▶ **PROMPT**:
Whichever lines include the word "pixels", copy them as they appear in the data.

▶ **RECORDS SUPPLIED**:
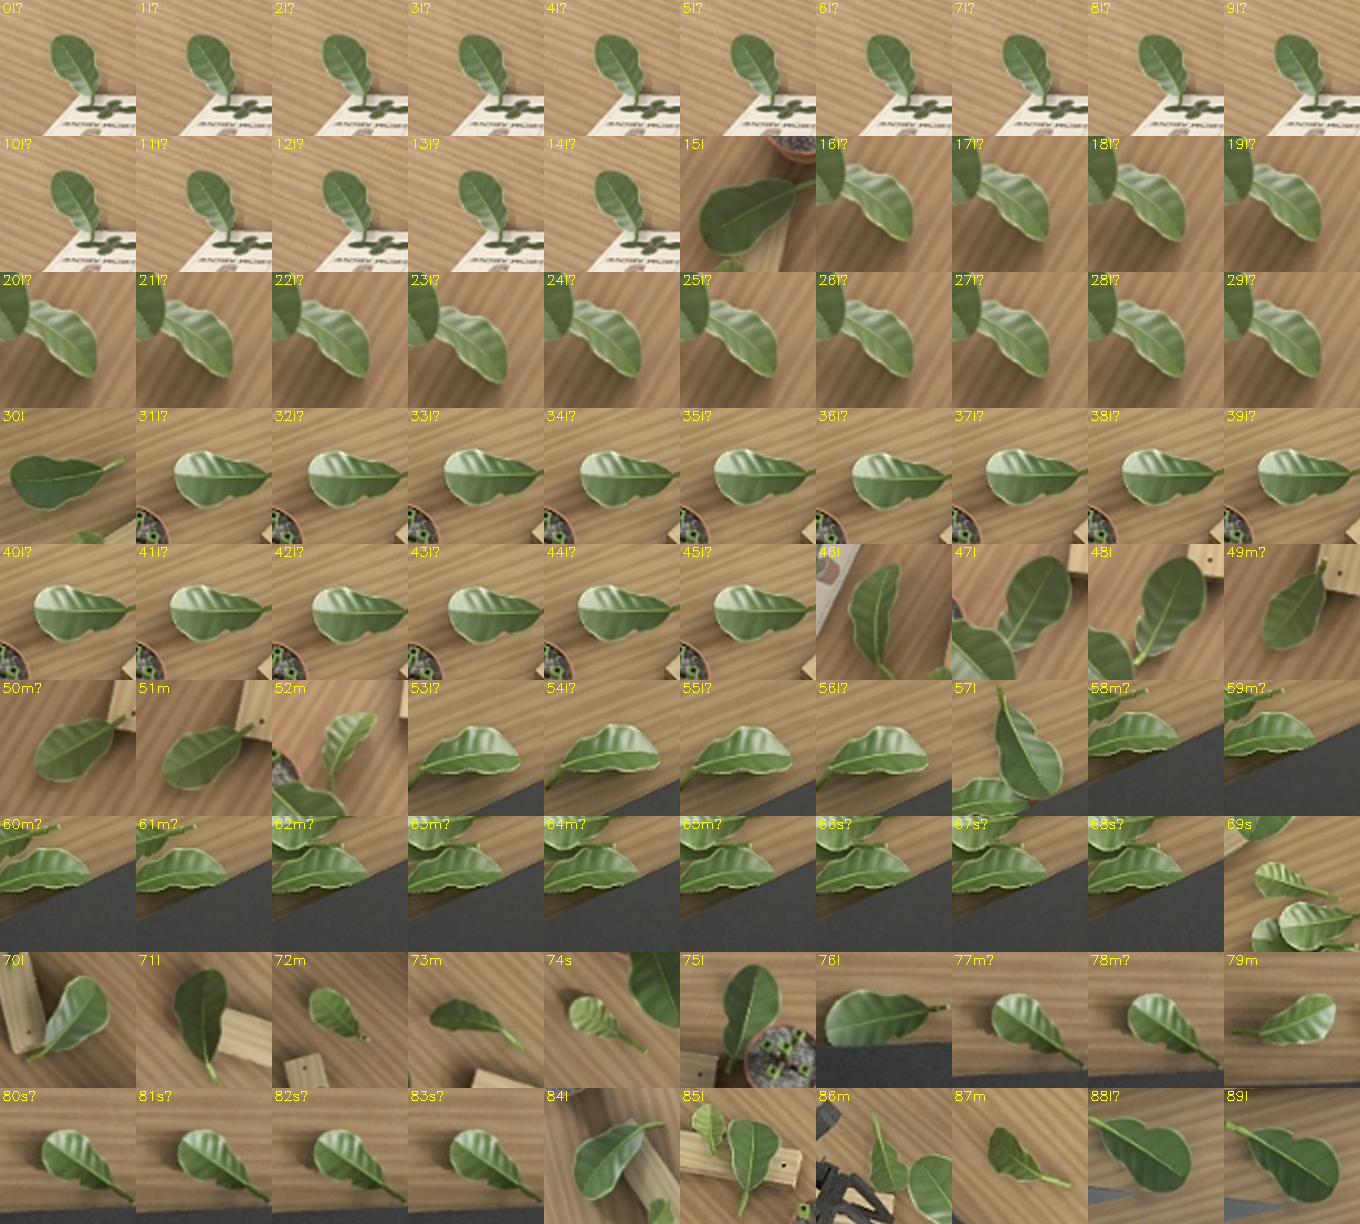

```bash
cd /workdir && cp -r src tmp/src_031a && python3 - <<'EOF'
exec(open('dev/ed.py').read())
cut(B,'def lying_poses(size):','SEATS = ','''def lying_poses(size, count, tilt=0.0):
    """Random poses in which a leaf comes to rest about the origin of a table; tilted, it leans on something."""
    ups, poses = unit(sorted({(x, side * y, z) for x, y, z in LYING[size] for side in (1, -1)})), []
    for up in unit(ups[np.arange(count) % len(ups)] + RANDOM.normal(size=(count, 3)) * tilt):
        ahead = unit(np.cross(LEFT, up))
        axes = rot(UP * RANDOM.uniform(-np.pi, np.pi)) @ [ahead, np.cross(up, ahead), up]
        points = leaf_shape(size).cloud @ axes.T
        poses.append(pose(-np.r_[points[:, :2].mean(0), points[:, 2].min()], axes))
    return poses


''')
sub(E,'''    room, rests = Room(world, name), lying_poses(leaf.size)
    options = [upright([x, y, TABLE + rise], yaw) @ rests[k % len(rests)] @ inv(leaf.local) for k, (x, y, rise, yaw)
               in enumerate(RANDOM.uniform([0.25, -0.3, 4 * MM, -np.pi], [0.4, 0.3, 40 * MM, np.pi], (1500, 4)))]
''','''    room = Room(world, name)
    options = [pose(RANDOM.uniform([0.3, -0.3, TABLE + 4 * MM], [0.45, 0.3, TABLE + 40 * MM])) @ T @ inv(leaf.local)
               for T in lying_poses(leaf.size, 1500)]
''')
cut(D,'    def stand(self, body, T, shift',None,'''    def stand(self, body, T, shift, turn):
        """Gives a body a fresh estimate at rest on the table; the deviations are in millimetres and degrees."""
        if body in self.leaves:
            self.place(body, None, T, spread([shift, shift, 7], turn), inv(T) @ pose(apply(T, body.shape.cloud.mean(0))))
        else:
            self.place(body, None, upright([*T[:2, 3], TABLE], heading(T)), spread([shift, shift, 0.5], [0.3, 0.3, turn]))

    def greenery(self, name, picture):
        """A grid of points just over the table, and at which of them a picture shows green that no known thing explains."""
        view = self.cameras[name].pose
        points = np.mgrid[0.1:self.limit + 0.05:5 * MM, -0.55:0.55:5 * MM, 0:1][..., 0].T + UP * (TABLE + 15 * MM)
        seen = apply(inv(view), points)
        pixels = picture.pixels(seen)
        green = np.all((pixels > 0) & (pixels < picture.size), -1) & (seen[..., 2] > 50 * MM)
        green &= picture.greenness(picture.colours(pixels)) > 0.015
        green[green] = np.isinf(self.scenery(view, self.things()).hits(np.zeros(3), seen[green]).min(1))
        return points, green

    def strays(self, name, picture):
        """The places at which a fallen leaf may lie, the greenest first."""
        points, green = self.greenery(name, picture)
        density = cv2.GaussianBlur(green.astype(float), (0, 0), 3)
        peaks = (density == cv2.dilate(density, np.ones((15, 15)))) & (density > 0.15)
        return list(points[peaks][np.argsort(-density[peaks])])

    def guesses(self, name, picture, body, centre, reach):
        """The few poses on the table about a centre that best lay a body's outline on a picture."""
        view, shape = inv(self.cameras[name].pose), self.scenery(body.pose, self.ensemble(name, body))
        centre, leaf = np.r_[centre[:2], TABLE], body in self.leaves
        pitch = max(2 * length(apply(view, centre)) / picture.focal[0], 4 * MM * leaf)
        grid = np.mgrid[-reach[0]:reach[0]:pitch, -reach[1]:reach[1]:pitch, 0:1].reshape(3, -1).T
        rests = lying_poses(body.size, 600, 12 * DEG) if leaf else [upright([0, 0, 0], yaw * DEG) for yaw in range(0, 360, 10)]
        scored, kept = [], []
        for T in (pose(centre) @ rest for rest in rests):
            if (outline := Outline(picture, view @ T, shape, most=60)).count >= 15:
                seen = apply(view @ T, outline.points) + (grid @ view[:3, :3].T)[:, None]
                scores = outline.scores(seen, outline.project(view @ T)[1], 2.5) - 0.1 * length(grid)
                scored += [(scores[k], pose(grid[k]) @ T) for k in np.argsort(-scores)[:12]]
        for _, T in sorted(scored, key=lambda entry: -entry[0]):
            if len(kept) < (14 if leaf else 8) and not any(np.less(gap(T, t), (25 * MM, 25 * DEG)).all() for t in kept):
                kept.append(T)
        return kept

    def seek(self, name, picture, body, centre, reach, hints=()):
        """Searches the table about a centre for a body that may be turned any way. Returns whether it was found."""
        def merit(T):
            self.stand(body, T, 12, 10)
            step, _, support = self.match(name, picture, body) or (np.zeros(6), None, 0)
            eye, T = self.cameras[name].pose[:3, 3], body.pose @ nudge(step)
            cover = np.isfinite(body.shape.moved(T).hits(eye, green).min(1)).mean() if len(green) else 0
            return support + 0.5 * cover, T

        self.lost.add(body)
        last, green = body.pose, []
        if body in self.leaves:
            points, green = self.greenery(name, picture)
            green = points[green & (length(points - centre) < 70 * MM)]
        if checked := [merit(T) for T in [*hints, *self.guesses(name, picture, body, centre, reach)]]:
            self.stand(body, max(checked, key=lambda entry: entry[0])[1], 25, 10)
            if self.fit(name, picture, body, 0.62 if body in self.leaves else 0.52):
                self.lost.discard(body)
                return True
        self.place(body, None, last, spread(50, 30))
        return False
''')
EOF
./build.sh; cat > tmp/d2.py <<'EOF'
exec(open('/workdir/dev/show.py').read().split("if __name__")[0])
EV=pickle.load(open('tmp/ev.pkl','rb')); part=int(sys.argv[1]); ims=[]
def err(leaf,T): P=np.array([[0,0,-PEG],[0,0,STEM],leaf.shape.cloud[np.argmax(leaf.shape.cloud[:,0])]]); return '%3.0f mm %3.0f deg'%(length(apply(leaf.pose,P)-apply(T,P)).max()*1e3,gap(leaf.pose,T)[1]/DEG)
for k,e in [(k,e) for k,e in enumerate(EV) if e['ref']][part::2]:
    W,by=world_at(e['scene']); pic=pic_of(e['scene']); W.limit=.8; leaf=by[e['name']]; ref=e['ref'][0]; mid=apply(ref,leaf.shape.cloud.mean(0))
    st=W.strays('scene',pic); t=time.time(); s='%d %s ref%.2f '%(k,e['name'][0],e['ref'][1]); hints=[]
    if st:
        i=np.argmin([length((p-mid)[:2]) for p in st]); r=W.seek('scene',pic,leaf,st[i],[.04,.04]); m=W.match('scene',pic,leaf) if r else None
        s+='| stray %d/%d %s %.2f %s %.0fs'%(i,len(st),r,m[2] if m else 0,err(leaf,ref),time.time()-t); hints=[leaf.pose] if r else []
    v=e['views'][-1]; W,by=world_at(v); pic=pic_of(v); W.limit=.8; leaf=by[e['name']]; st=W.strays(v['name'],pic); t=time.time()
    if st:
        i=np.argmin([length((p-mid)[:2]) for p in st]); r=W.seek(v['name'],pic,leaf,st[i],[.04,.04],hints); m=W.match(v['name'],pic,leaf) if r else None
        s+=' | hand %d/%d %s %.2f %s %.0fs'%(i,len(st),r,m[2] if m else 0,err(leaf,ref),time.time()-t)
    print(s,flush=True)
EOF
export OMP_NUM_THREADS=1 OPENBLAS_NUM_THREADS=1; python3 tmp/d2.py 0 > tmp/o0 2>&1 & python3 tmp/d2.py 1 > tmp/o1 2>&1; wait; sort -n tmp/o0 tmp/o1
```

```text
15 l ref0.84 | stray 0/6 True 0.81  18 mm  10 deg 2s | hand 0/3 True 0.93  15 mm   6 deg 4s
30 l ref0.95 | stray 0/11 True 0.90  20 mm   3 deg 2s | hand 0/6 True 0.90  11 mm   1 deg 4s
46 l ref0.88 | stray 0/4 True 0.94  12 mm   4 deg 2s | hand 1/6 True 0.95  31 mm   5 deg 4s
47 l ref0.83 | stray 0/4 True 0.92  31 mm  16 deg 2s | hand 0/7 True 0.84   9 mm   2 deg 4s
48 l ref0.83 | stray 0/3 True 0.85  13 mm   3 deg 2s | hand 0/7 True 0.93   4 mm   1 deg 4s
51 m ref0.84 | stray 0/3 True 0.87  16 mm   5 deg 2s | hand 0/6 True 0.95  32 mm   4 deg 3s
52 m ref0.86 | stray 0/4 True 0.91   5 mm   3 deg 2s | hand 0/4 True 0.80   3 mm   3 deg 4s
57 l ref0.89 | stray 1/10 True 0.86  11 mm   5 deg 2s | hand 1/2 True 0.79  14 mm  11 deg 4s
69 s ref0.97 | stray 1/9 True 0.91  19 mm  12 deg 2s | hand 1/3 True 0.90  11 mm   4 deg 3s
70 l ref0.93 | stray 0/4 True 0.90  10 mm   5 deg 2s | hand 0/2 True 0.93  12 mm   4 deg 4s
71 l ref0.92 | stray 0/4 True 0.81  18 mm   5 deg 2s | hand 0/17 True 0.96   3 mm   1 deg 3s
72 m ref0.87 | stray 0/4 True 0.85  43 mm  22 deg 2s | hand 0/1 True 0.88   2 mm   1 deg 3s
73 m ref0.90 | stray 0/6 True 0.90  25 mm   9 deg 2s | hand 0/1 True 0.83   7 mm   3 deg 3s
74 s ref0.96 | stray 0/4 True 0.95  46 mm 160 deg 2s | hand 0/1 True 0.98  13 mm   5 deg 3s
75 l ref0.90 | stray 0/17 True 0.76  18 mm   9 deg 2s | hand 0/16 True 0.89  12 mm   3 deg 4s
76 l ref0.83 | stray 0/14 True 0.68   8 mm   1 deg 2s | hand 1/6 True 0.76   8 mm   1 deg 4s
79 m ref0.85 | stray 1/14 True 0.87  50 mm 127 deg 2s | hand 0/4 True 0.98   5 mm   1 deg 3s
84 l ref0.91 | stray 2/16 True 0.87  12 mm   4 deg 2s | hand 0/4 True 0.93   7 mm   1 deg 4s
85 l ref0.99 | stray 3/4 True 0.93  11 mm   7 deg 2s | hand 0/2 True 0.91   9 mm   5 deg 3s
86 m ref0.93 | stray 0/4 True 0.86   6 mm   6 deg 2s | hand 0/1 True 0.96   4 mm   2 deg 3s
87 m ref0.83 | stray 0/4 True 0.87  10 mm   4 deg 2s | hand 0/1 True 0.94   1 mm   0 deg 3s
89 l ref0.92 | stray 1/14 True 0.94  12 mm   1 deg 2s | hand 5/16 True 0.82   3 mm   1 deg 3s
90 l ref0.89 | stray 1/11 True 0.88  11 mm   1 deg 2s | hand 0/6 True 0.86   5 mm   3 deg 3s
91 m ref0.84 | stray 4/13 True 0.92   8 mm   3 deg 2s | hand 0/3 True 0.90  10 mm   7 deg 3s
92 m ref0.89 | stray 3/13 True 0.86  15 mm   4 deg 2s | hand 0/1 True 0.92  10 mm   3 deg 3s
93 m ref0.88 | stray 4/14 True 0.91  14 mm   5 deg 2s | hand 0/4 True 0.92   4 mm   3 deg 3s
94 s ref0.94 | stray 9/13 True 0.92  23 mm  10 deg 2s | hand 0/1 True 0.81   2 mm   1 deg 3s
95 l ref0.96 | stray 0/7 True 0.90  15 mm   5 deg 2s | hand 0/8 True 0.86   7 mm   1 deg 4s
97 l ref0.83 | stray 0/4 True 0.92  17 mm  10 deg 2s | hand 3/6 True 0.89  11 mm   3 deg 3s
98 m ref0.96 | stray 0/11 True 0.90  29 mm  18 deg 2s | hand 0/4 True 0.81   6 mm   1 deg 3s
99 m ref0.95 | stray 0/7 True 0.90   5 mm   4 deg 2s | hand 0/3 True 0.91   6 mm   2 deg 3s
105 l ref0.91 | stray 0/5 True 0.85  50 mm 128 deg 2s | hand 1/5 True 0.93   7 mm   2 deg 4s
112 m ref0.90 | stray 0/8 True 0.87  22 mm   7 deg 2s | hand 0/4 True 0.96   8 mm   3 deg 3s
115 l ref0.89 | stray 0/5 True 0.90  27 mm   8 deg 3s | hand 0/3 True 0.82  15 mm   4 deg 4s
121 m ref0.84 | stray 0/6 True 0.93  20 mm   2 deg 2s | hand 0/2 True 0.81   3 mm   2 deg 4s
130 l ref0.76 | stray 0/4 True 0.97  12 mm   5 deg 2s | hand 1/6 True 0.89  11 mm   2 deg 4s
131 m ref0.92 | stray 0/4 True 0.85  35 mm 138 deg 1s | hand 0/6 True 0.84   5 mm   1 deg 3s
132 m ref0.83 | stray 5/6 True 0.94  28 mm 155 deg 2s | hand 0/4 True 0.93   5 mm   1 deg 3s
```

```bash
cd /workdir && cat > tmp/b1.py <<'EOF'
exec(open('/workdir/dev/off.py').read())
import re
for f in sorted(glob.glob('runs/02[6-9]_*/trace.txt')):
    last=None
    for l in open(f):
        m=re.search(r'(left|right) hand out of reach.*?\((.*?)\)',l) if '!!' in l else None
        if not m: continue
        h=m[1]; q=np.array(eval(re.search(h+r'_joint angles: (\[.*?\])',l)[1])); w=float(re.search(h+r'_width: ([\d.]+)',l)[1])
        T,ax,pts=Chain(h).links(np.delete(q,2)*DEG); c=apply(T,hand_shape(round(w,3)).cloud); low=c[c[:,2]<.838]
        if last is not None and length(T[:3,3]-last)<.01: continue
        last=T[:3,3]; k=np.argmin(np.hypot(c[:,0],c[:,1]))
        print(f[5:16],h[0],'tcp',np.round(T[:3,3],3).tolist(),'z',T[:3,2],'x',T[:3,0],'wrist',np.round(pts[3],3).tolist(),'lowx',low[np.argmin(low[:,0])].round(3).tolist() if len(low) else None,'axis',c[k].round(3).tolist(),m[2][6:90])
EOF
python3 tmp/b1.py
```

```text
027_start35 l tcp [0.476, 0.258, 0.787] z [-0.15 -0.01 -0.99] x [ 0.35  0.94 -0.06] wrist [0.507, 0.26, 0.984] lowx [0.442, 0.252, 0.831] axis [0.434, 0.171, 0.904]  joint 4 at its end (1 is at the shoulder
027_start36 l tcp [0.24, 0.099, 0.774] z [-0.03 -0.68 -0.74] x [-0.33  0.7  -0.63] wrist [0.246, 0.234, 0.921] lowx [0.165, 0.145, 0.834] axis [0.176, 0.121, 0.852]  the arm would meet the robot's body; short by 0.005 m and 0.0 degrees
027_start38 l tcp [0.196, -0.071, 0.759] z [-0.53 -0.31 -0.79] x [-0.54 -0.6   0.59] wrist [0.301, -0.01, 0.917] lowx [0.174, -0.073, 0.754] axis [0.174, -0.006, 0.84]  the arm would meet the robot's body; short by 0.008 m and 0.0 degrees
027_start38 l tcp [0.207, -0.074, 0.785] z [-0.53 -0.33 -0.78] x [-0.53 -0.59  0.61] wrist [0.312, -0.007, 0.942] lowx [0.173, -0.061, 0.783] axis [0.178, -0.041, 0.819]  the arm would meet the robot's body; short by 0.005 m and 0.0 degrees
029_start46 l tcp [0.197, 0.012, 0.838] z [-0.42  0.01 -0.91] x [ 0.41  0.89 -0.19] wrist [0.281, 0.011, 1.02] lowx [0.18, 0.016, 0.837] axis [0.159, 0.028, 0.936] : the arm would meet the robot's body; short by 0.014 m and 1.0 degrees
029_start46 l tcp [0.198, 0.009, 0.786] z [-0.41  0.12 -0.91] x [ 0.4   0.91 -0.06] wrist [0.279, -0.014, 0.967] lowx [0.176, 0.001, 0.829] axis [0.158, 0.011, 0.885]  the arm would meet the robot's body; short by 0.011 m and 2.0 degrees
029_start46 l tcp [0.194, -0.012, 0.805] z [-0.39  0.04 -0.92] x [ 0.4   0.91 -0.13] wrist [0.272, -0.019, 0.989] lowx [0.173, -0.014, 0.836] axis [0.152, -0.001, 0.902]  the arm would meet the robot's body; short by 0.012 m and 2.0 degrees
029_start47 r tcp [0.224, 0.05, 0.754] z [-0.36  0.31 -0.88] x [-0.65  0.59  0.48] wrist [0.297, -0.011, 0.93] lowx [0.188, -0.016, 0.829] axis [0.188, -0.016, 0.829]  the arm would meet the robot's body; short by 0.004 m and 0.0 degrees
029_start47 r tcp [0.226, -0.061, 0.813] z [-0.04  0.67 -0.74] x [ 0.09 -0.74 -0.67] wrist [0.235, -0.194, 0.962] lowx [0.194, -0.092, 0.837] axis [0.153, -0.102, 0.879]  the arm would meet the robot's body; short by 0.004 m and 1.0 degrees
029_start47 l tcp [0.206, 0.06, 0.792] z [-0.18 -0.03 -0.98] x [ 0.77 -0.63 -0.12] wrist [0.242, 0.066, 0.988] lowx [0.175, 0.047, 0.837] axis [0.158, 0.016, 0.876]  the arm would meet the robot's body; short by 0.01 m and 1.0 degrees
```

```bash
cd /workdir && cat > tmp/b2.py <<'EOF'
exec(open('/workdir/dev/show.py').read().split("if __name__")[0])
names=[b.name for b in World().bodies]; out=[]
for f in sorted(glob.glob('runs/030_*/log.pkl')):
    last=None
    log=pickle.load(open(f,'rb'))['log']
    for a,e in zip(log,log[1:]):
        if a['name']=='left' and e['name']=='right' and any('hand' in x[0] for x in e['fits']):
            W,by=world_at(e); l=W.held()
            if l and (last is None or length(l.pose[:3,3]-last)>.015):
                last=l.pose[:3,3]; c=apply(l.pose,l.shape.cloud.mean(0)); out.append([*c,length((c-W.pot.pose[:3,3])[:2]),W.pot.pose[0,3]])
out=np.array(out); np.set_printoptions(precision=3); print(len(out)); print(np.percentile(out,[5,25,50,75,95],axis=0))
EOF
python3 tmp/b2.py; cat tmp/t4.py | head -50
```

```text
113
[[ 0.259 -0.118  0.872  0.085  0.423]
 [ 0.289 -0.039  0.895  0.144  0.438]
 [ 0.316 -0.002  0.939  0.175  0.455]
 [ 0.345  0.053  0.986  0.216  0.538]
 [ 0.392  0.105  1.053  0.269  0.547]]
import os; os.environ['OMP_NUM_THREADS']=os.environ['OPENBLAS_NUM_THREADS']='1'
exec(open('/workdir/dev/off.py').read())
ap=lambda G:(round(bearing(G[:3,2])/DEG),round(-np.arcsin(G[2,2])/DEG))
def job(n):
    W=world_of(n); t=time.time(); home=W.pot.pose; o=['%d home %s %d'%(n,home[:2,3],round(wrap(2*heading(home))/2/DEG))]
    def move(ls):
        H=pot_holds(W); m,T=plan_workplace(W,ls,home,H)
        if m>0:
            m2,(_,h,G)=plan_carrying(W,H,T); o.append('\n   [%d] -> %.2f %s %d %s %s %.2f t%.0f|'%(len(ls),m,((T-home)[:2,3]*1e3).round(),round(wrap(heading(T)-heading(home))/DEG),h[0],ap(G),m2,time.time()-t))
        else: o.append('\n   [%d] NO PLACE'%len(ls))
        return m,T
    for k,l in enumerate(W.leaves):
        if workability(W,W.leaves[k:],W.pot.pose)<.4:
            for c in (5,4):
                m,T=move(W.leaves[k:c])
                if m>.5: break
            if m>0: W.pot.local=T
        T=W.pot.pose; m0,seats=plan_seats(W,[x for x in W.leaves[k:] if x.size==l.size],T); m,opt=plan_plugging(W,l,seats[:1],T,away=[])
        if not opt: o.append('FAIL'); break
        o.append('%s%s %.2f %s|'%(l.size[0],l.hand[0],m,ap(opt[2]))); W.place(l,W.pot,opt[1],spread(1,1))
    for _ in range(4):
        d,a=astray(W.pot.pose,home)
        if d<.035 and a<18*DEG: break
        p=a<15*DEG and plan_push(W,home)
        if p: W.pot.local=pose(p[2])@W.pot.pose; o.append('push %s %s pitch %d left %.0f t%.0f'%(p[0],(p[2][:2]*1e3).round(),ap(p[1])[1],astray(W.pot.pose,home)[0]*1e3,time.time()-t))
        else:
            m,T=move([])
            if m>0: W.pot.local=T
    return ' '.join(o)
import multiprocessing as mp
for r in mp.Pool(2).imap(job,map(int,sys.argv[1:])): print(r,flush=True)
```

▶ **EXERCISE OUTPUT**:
        pixels = picture.pixels(seen)
        green = np.all((pixels > 0) & (pixels < picture.size), -1) & (seen[..., 2] > 50 * MM)
        green &= picture.greenness(picture.colours(pixels)) > 0.015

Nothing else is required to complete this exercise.